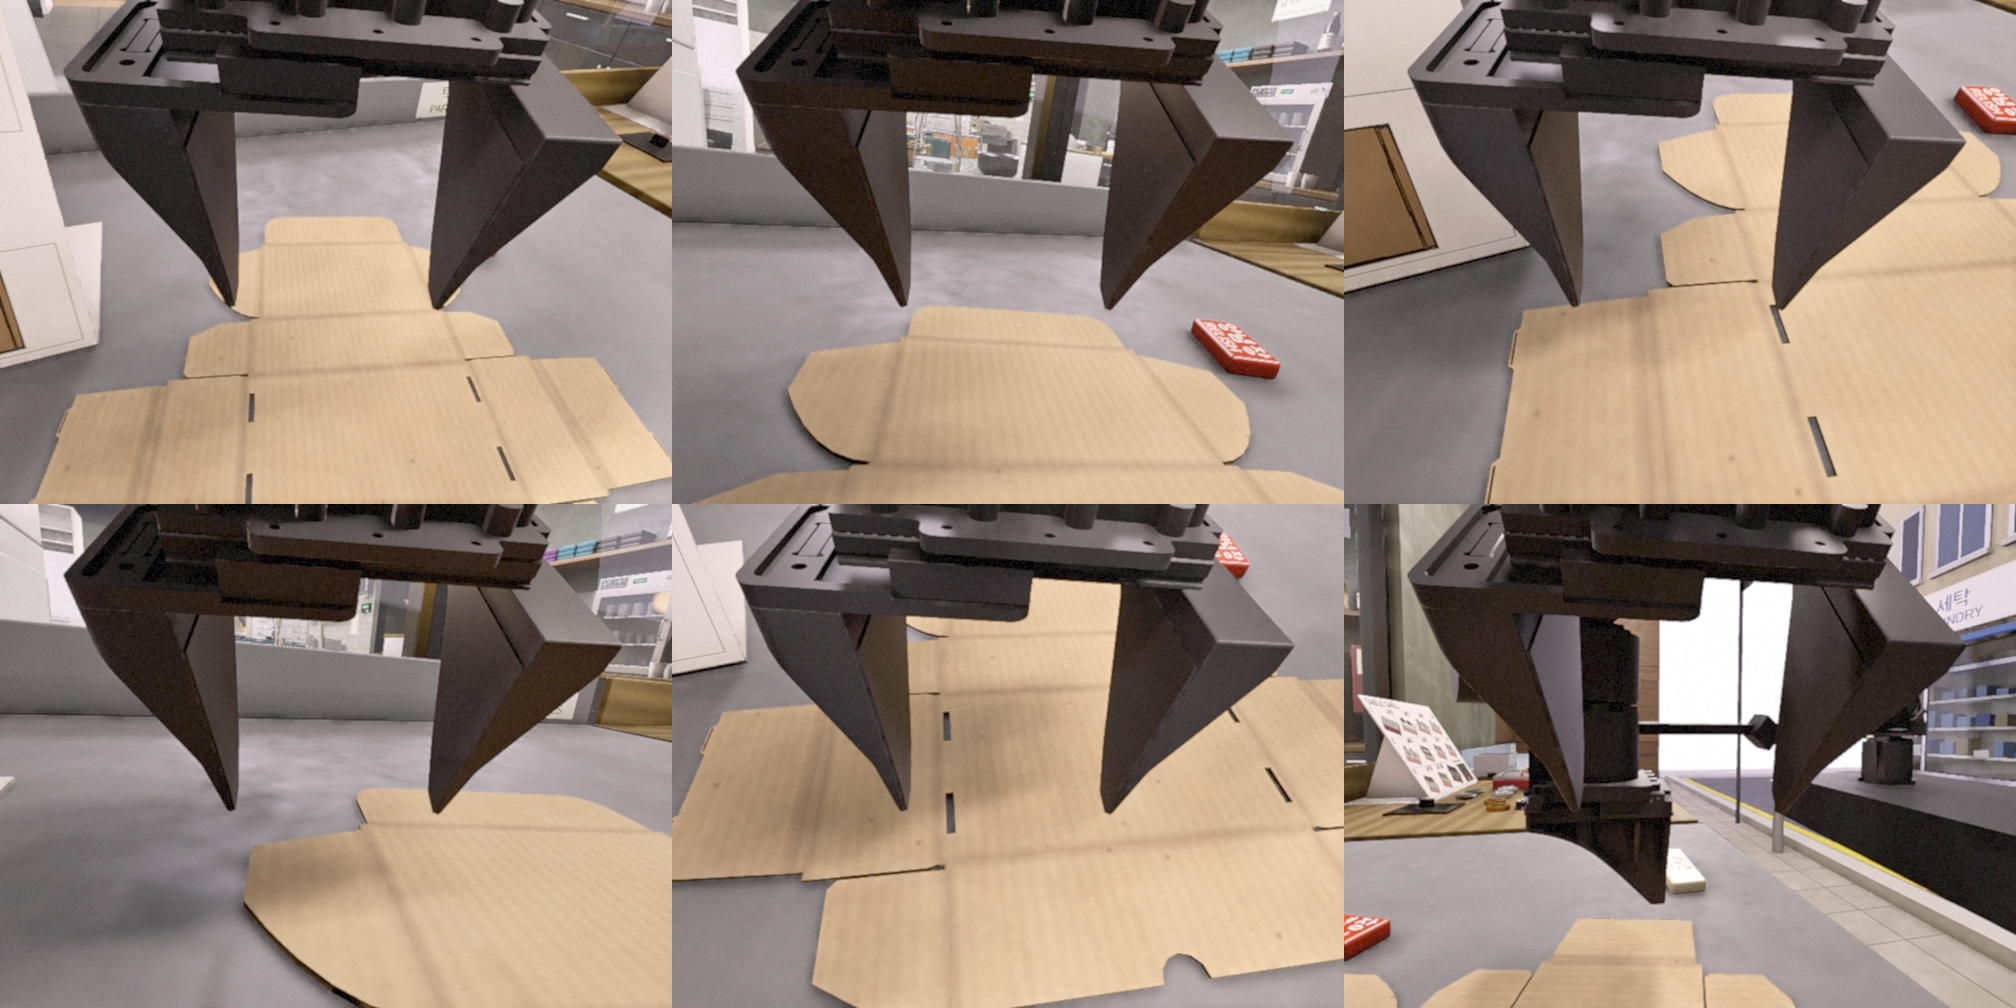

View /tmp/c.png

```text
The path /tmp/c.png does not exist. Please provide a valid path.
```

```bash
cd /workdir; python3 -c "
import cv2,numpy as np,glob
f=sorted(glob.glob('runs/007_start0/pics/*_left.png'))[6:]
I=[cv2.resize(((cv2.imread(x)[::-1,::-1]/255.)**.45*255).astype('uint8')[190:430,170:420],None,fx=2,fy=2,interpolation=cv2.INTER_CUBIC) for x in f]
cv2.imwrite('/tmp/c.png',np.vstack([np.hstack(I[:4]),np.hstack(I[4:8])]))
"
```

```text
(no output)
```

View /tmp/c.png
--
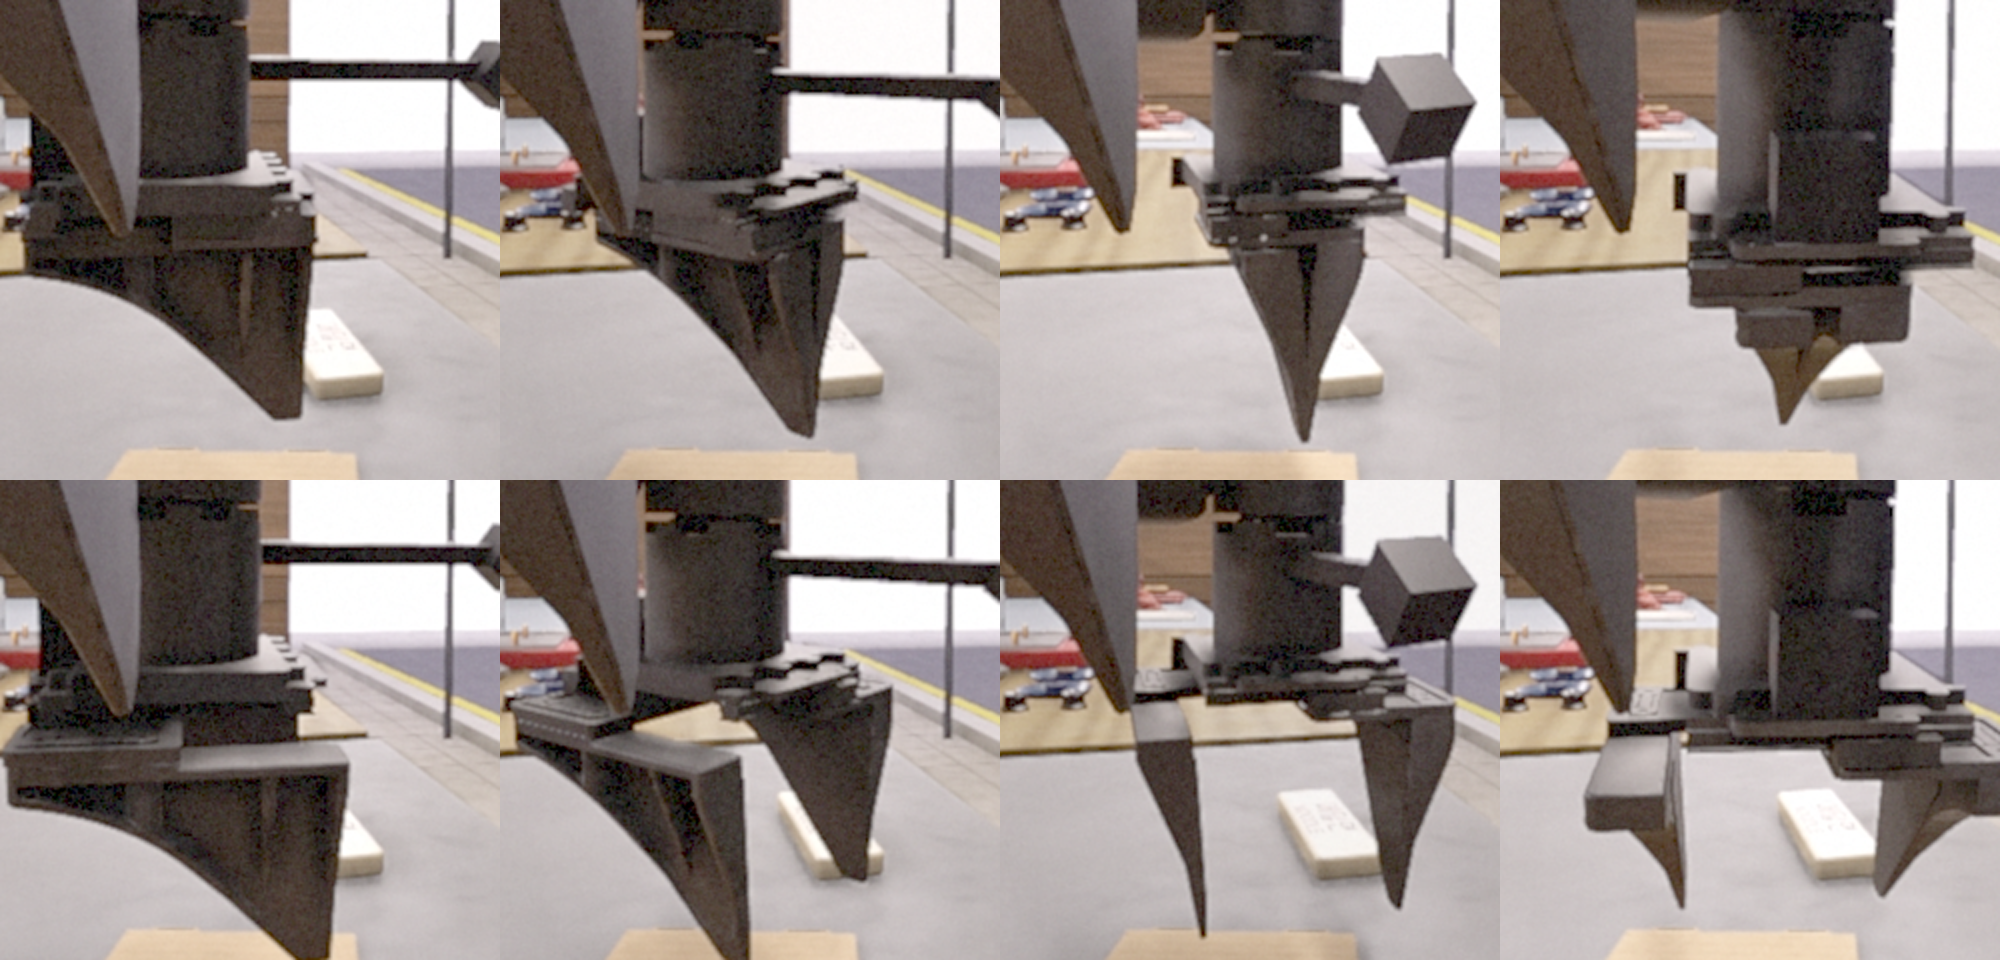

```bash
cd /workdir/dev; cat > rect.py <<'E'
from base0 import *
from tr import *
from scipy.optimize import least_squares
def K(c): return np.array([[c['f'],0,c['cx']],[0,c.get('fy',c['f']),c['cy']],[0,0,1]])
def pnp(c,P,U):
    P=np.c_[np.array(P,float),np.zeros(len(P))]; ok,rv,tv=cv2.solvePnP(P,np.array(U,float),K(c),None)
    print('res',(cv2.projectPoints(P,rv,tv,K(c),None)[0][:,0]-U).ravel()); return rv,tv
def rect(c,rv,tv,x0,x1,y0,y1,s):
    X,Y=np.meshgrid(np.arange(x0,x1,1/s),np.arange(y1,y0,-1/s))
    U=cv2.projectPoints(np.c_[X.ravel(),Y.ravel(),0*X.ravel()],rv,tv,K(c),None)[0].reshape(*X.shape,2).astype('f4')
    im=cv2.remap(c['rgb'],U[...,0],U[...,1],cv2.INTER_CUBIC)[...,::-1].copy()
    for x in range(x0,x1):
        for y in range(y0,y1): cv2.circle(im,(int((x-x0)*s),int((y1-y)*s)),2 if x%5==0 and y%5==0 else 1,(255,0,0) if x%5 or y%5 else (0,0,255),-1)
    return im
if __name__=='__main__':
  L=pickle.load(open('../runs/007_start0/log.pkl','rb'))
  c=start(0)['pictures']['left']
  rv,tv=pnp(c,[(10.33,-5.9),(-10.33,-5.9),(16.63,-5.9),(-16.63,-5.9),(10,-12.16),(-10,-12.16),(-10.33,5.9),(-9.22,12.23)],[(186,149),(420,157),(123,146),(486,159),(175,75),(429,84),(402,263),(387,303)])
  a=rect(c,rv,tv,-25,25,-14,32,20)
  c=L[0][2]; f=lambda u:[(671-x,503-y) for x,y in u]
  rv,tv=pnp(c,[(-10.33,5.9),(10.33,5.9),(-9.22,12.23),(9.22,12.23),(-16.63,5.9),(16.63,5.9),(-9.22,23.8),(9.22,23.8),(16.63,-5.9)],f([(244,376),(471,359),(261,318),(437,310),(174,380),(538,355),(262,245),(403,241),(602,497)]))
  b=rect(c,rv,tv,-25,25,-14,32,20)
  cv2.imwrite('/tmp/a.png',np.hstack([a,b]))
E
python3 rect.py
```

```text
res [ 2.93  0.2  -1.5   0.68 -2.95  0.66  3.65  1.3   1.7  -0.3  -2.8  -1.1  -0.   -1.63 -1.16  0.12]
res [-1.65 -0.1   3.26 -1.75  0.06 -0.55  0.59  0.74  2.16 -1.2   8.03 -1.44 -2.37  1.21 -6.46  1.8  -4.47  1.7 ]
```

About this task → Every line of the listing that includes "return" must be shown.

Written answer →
def K(c): return np.array([[c['f'],0,c['cx']],[0,c.get('fy',c['f']),c['cy']],[0,0,1]])
    print('res',(cv2.projectPoints(P,rv,tv,K(c),None)[0][:,0]-U).ravel()); return rv,tv
    return im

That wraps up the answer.